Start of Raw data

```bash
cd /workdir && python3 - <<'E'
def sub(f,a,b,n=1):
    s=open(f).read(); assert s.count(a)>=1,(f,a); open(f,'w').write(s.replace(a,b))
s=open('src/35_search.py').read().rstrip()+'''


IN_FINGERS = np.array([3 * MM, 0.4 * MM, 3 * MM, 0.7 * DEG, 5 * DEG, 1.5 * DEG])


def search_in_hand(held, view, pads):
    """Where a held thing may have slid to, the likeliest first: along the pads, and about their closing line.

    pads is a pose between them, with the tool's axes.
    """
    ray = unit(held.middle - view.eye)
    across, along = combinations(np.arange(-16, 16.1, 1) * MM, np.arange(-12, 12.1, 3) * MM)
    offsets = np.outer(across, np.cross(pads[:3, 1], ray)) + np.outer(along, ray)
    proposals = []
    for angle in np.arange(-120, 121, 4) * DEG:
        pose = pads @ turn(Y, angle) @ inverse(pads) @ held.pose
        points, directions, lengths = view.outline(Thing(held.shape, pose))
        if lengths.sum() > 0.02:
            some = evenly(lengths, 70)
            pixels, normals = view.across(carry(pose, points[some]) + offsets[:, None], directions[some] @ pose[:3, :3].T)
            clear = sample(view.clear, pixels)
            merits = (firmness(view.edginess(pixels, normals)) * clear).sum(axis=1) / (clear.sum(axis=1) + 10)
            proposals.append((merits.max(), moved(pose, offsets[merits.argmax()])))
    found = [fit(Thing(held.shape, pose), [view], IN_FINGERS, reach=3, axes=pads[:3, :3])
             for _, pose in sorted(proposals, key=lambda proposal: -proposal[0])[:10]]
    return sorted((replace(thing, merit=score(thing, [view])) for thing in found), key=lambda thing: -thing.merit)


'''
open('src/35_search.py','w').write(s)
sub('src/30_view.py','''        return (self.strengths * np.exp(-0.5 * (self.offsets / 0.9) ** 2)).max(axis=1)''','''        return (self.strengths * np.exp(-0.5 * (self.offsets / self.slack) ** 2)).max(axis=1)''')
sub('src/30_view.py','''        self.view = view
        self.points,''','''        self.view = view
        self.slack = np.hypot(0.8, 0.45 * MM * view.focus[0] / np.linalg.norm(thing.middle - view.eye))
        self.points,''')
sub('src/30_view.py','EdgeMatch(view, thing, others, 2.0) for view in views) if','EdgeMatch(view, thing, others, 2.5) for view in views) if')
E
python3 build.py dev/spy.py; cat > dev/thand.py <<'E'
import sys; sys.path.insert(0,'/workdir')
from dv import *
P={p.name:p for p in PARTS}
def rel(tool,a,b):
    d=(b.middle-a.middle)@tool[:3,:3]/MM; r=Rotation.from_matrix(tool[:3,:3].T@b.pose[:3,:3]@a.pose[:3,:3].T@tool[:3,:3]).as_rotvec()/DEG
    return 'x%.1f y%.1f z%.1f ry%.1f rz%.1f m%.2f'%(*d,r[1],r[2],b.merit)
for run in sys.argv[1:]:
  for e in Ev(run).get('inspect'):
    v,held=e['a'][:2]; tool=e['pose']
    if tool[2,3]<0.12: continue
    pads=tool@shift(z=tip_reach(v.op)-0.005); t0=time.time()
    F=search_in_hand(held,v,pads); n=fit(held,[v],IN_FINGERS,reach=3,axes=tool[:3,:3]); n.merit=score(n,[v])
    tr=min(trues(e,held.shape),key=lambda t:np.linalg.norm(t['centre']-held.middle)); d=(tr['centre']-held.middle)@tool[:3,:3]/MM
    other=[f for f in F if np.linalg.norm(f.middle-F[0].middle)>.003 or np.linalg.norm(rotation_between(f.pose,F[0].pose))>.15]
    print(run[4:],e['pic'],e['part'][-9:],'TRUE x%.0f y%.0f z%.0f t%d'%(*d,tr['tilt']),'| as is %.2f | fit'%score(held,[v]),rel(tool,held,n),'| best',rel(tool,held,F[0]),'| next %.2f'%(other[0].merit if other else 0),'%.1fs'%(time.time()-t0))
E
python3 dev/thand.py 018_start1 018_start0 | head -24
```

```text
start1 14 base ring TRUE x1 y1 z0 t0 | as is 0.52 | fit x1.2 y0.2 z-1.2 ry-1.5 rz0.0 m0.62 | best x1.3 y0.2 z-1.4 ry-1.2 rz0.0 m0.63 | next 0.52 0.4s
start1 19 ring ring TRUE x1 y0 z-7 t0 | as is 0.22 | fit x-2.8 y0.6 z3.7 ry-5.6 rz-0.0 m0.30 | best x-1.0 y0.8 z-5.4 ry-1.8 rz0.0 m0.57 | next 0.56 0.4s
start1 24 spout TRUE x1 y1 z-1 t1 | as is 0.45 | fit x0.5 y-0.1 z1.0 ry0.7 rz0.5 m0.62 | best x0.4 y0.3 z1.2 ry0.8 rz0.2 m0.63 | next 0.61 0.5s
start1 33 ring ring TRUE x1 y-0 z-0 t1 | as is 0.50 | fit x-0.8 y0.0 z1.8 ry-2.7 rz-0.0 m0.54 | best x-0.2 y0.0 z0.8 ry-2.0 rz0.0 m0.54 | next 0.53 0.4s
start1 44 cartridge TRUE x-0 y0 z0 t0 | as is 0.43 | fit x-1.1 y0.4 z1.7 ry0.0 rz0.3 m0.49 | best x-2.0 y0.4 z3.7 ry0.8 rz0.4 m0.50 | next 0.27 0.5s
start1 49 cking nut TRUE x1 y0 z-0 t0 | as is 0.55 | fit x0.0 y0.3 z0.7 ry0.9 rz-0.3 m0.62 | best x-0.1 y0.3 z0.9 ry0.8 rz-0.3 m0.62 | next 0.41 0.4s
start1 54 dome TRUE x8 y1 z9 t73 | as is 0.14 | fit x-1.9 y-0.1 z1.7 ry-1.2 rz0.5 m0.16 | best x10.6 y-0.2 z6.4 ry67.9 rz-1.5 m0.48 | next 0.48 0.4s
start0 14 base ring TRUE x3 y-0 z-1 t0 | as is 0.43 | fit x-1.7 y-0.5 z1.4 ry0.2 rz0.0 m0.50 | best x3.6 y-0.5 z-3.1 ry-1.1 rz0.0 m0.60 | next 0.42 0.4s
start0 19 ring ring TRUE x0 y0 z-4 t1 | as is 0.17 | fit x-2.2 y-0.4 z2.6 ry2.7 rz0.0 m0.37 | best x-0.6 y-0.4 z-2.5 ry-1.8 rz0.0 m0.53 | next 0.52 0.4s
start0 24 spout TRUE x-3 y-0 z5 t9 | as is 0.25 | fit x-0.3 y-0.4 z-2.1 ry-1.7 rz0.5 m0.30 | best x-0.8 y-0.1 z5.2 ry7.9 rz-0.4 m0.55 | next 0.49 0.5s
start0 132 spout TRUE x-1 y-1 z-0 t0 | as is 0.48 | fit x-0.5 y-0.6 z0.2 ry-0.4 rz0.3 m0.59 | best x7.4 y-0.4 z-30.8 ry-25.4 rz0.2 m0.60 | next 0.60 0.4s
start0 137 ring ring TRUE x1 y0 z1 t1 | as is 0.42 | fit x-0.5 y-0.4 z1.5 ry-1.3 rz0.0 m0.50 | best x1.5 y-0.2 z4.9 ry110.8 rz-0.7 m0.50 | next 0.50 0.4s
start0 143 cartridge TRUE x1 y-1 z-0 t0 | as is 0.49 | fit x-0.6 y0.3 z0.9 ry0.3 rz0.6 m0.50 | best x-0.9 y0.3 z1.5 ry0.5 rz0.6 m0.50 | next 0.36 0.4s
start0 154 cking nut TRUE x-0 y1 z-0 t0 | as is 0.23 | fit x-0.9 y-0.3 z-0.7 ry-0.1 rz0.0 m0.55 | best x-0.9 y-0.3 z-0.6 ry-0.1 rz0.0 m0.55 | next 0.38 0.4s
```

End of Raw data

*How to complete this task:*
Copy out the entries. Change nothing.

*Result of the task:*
```bash
cd /workdir && python3 - <<'E'
def sub(f,a,b,n=1):
    s=open(f).read(); assert s.count(a)>=1,(f,a); open(f,'w').write(s.replace(a,b))
s=open('src/35_search.py').read().rstrip()+'''


IN_FINGERS = np.array([3 * MM, 0.4 * MM, 3 * MM, 0.7 * DEG, 5 * DEG, 1.5 * DEG])


def search_in_hand(held, view, pads):
    """Where a held thing may have slid to, the likeliest first: along the pads, and about their closing line.

    pads is a pose between them, with the tool's axes.
    """
    ray = unit(held.middle - view.eye)
    across, along = combinations(np.arange(-16, 16.1, 1) * MM, np.arange(-12, 12.1, 3) * MM)
    offsets = np.outer(across, np.cross(pads[:3, 1], ray)) + np.outer(along, ray)
    proposals = []
    for angle in np.arange(-120, 121, 4) * DEG:
        pose = pads @ turn(Y, angle) @ inverse(pads) @ held.pose
        points, directions, lengths = view.outline(Thing(held.shape, pose))
        if lengths.sum() > 0.02:
            some = evenly(lengths, 70)
            pixels, normals = view.across(carry(pose, points[some]) + offsets[:, None], directions[some] @ pose[:3, :3].T)
            clear = sample(view.clear, pixels)
            merits = (firmness(view.edginess(pixels, normals)) * clear).sum(axis=1) / (clear.sum(axis=1) + 10)
            proposals.append((merits.max(), moved(pose, offsets[merits.argmax()])))
    found = [fit(Thing(held.shape, pose), [view], IN_FINGERS, reach=3, axes=pads[:3, :3])
             for _, pose in sorted(proposals, key=lambda proposal: -proposal[0])[:10]]
    return sorted((replace(thing, merit=score(thing, [view])) for thing in found), key=lambda thing: -thing.merit)


'''
open('src/35_search.py','w').write(s)
sub('src/30_view.py','''        return (self.strengths * np.exp(-0.5 * (self.offsets / 0.9) ** 2)).max(axis=1)''','''        return (self.strengths * np.exp(-0.5 * (self.offsets / self.slack) ** 2)).max(axis=1)''')
sub('src/30_view.py','''        self.view = view
        self.points,''','''        self.view = view
        self.slack = np.hypot(0.8, 0.45 * MM * view.focus[0] / np.linalg.norm(thing.middle - view.eye))
        self.points,''')
sub('src/30_view.py','EdgeMatch(view, thing, others, 2.0) for view in views) if','EdgeMatch(view, thing, others, 2.5) for view in views) if')
E
python3 build.py dev/spy.py; cat > dev/thand.py <<'E'
import sys; sys.path.insert(0,'/workdir')
from dv import *
P={p.name:p for p in PARTS}
def rel(tool,a,b):
    d=(b.middle-a.middle)@tool[:3,:3]/MM; r=Rotation.from_matrix(tool[:3,:3].T@b.pose[:3,:3]@a.pose[:3,:3].T@tool[:3,:3]).as_rotvec()/DEG
    return 'x%.1f y%.1f z%.1f ry%.1f rz%.1f m%.2f'%(*d,r[1],r[2],b.merit)
for run in sys.argv[1:]:
  for e in Ev(run).get('inspect'):
    v,held=e['a'][:2]; tool=e['pose']
    if tool[2,3]<0.12: continue
    pads=tool@shift(z=tip_reach(v.op)-0.005); t0=time.time()
    F=search_in_hand(held,v,pads); n=fit(held,[v],IN_FINGERS,reach=3,axes=tool[:3,:3]); n.merit=score(n,[v])
    tr=min(trues(e,held.shape),key=lambda t:np.linalg.norm(t['centre']-held.middle)); d=(tr['centre']-held.middle)@tool[:3,:3]/MM
    other=[f for f in F if np.linalg.norm(f.middle-F[0].middle)>.003 or np.linalg.norm(rotation_between(f.pose,F[0].pose))>.15]
    print(run[4:],e['pic'],e['part'][-9:],'TRUE x%.0f y%.0f z%.0f t%d'%(*d,tr['tilt']),'| as is %.2f | fit'%score(held,[v]),rel(tool,held,n),'| best',rel(tool,held,F[0]),'| next %.2f'%(other[0].merit if other else 0),'%.1fs'%(time.time()-t0))
E
python3 dev/thand.py 018_start1 018_start0 | head -24
```

```text
start1 14 base ring TRUE x1 y1 z0 t0 | as is 0.52 | fit x1.2 y0.2 z-1.2 ry-1.5 rz0.0 m0.62 | best x1.3 y0.2 z-1.4 ry-1.2 rz0.0 m0.63 | next 0.52 0.4s
start1 19 ring ring TRUE x1 y0 z-7 t0 | as is 0.22 | fit x-2.8 y0.6 z3.7 ry-5.6 rz-0.0 m0.30 | best x-1.0 y0.8 z-5.4 ry-1.8 rz0.0 m0.57 | next 0.56 0.4s
start1 24 spout TRUE x1 y1 z-1 t1 | as is 0.45 | fit x0.5 y-0.1 z1.0 ry0.7 rz0.5 m0.62 | best x0.4 y0.3 z1.2 ry0.8 rz0.2 m0.63 | next 0.61 0.5s
start1 33 ring ring TRUE x1 y-0 z-0 t1 | as is 0.50 | fit x-0.8 y0.0 z1.8 ry-2.7 rz-0.0 m0.54 | best x-0.2 y0.0 z0.8 ry-2.0 rz0.0 m0.54 | next 0.53 0.4s
start1 44 cartridge TRUE x-0 y0 z0 t0 | as is 0.43 | fit x-1.1 y0.4 z1.7 ry0.0 rz0.3 m0.49 | best x-2.0 y0.4 z3.7 ry0.8 rz0.4 m0.50 | next 0.27 0.5s
start1 49 cking nut TRUE x1 y0 z-0 t0 | as is 0.55 | fit x0.0 y0.3 z0.7 ry0.9 rz-0.3 m0.62 | best x-0.1 y0.3 z0.9 ry0.8 rz-0.3 m0.62 | next 0.41 0.4s
start1 54 dome TRUE x8 y1 z9 t73 | as is 0.14 | fit x-1.9 y-0.1 z1.7 ry-1.2 rz0.5 m0.16 | best x10.6 y-0.2 z6.4 ry67.9 rz-1.5 m0.48 | next 0.48 0.4s
start0 14 base ring TRUE x3 y-0 z-1 t0 | as is 0.43 | fit x-1.7 y-0.5 z1.4 ry0.2 rz0.0 m0.50 | best x3.6 y-0.5 z-3.1 ry-1.1 rz0.0 m0.60 | next 0.42 0.4s
start0 19 ring ring TRUE x0 y0 z-4 t1 | as is 0.17 | fit x-2.2 y-0.4 z2.6 ry2.7 rz0.0 m0.37 | best x-0.6 y-0.4 z-2.5 ry-1.8 rz0.0 m0.53 | next 0.52 0.4s
start0 24 spout TRUE x-3 y-0 z5 t9 | as is 0.25 | fit x-0.3 y-0.4 z-2.1 ry-1.7 rz0.5 m0.30 | best x-0.8 y-0.1 z5.2 ry7.9 rz-0.4 m0.55 | next 0.49 0.5s
start0 132 spout TRUE x-1 y-1 z-0 t0 | as is 0.48 | fit x-0.5 y-0.6 z0.2 ry-0.4 rz0.3 m0.59 | best x7.4 y-0.4 z-30.8 ry-25.4 rz0.2 m0.60 | next 0.60 0.4s
start0 137 ring ring TRUE x1 y0 z1 t1 | as is 0.42 | fit x-0.5 y-0.4 z1.5 ry-1.3 rz0.0 m0.50 | best x1.5 y-0.2 z4.9 ry110.8 rz-0.7 m0.50 | next 0.50 0.4s
start0 143 cartridge TRUE x1 y-1 z-0 t0 | as is 0.49 | fit x-0.6 y0.3 z0.9 ry0.3 rz0.6 m0.50 | best x-0.9 y0.3 z1.5 ry0.5 rz0.6 m0.50 | next 0.36 0.4s
start0 154 cking nut TRUE x-0 y1 z-0 t0 | as is 0.23 | fit x-0.9 y-0.3 z-0.7 ry-0.1 rz0.0 m0.55 | best x-0.9 y-0.3 z-0.6 ry-0.1 rz0.0 m0.55 | next 0.38 0.4s
```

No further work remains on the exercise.